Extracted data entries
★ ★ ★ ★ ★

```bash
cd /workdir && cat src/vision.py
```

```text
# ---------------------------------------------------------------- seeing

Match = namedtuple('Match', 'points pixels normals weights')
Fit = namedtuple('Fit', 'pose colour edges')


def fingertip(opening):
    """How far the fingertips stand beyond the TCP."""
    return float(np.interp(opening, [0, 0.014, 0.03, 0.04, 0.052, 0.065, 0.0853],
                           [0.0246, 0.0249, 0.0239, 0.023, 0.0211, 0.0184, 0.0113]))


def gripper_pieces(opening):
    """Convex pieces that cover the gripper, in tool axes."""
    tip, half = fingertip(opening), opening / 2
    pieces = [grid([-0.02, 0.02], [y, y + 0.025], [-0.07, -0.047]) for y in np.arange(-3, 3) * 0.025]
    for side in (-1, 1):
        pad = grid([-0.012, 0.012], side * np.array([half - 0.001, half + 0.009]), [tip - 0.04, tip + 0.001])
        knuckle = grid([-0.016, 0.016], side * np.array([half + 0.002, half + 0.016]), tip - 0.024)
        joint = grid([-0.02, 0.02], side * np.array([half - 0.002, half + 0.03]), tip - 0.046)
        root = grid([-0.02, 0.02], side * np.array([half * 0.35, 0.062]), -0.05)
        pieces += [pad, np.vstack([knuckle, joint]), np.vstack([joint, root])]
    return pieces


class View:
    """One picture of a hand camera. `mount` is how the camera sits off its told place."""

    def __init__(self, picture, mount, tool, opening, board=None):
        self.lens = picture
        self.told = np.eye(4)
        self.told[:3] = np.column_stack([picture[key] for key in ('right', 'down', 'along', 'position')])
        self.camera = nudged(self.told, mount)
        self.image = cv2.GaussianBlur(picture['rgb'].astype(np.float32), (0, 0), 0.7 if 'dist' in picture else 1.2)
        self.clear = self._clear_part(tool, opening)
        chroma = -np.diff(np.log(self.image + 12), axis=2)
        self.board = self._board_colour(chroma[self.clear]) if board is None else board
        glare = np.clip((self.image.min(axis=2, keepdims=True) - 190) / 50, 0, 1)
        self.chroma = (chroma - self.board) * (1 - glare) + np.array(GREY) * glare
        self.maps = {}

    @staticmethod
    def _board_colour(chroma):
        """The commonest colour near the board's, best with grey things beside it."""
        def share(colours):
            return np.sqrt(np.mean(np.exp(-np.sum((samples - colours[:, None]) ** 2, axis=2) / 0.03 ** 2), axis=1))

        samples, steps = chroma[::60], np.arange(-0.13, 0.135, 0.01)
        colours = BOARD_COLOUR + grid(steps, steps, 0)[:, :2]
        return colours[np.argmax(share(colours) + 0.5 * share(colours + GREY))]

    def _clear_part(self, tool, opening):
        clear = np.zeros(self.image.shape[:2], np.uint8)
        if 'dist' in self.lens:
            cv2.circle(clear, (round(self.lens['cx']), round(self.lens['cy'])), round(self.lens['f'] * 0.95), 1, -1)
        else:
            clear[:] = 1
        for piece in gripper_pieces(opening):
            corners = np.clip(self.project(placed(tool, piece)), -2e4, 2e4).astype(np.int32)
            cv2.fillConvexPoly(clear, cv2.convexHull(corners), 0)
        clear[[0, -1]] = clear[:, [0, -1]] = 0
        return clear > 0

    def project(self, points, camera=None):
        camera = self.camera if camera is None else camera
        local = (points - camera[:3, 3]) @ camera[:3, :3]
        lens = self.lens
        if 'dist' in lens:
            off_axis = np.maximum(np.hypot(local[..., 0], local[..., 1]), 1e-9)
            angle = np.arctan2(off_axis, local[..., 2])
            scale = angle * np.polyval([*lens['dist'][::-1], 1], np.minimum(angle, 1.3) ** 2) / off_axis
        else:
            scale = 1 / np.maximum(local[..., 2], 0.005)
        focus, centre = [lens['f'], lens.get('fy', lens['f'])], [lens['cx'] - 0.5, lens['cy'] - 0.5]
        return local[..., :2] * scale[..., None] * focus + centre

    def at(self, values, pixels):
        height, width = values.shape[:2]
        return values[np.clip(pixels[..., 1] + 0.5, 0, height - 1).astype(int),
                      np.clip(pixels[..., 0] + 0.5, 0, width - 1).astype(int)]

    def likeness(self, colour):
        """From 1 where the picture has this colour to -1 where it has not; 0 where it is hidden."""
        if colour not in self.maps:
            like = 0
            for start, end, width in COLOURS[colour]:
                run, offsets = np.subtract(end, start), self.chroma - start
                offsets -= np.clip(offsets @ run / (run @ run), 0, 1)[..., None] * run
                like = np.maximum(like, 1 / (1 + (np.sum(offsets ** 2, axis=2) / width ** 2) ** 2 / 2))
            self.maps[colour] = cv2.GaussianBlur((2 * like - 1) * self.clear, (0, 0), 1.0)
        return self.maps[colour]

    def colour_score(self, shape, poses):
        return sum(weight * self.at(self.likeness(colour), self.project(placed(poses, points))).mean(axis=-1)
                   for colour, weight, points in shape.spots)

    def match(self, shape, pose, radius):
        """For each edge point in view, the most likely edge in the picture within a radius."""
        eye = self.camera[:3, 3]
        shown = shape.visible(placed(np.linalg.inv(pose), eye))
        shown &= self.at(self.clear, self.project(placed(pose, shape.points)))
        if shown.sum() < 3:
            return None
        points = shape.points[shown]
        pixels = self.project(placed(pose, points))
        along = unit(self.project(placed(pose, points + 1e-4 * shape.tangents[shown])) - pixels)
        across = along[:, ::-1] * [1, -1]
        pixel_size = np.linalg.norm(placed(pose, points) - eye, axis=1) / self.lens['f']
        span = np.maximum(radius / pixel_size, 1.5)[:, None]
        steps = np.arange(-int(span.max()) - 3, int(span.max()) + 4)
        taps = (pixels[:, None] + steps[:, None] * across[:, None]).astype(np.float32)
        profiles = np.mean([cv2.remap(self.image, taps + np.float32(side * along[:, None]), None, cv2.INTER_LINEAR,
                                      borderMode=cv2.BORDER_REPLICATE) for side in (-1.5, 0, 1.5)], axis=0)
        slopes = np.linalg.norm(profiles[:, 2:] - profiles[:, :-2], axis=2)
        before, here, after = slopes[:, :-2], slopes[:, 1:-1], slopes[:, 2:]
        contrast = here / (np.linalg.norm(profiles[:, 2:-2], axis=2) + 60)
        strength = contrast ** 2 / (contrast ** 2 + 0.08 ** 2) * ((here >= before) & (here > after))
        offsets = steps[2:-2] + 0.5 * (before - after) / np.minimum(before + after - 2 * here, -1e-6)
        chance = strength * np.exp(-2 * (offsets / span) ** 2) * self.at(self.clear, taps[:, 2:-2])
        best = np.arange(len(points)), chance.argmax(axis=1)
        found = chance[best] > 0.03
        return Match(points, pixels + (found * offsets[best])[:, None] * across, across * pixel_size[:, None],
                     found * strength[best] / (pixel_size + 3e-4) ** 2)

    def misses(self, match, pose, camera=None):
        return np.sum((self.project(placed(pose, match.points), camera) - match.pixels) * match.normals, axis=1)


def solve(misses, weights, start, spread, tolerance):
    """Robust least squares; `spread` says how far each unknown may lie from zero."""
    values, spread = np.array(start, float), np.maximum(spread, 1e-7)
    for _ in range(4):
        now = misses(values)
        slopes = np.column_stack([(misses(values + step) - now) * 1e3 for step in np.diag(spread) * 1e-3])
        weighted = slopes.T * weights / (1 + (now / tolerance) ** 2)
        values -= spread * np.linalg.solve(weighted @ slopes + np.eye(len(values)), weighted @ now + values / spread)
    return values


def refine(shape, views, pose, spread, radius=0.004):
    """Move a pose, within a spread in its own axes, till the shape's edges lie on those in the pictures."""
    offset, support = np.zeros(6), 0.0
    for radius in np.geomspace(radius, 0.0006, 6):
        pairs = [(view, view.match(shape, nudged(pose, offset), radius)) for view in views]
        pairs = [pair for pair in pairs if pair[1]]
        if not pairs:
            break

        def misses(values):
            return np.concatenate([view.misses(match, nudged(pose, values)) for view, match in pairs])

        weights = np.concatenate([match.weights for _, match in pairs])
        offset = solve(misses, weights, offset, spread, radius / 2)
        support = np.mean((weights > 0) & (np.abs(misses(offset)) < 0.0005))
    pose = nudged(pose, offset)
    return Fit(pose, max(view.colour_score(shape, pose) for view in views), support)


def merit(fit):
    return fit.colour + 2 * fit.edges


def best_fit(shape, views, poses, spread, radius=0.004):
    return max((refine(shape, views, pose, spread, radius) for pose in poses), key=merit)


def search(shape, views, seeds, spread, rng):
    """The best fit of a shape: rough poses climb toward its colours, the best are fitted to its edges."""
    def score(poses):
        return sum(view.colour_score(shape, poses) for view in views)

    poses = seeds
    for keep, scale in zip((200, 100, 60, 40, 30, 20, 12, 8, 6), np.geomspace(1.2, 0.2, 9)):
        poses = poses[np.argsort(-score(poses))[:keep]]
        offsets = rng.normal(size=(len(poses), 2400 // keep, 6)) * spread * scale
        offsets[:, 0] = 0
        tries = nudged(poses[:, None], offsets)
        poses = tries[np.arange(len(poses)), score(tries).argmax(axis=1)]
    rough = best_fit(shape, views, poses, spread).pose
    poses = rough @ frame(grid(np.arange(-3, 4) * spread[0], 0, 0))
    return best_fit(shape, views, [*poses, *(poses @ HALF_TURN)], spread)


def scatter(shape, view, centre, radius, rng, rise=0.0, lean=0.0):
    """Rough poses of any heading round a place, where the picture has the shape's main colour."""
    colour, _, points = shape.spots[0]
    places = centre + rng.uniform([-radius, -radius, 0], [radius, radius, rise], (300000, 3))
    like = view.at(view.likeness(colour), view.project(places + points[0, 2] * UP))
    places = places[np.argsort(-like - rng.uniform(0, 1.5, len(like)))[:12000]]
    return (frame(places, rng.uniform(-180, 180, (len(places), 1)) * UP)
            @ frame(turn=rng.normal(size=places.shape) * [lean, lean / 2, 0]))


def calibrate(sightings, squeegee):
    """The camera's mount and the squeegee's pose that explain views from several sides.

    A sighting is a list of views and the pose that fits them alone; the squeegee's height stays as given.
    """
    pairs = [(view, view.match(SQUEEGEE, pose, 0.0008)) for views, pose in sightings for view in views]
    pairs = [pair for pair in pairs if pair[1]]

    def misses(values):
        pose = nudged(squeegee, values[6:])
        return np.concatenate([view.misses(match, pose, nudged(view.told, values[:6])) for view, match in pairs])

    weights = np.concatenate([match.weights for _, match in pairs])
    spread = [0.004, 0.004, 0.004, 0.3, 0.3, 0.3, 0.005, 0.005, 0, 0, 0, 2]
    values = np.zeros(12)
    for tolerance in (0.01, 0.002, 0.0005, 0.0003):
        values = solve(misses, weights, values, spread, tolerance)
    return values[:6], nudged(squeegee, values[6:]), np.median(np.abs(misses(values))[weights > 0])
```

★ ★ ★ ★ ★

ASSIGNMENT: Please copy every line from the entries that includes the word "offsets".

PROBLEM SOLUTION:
                run, offsets = np.subtract(end, start), self.chroma - start
                offsets -= np.clip(offsets @ run / (run @ run), 0, 1)[..., None] * run
                like = np.maximum(like, 1 / (1 + (np.sum(offsets ** 2, axis=2) / width ** 2) ** 2 / 2))
        offsets = steps[2:-2] + 0.5 * (before - after) / np.minimum(before + after - 2 * here, -1e-6)
        chance = strength * np.exp(-2 * (offsets / span) ** 2) * self.at(self.clear, taps[:, 2:-2])
        return Match(points, pixels + (found * offsets[best])[:, None] * across, across * pixel_size[:, None],
        offsets = rng.normal(size=(len(poses), 2400 // keep, 6)) * spread * scale
        offsets[:, 0] = 0
        tries = nudged(poses[:, None], offsets)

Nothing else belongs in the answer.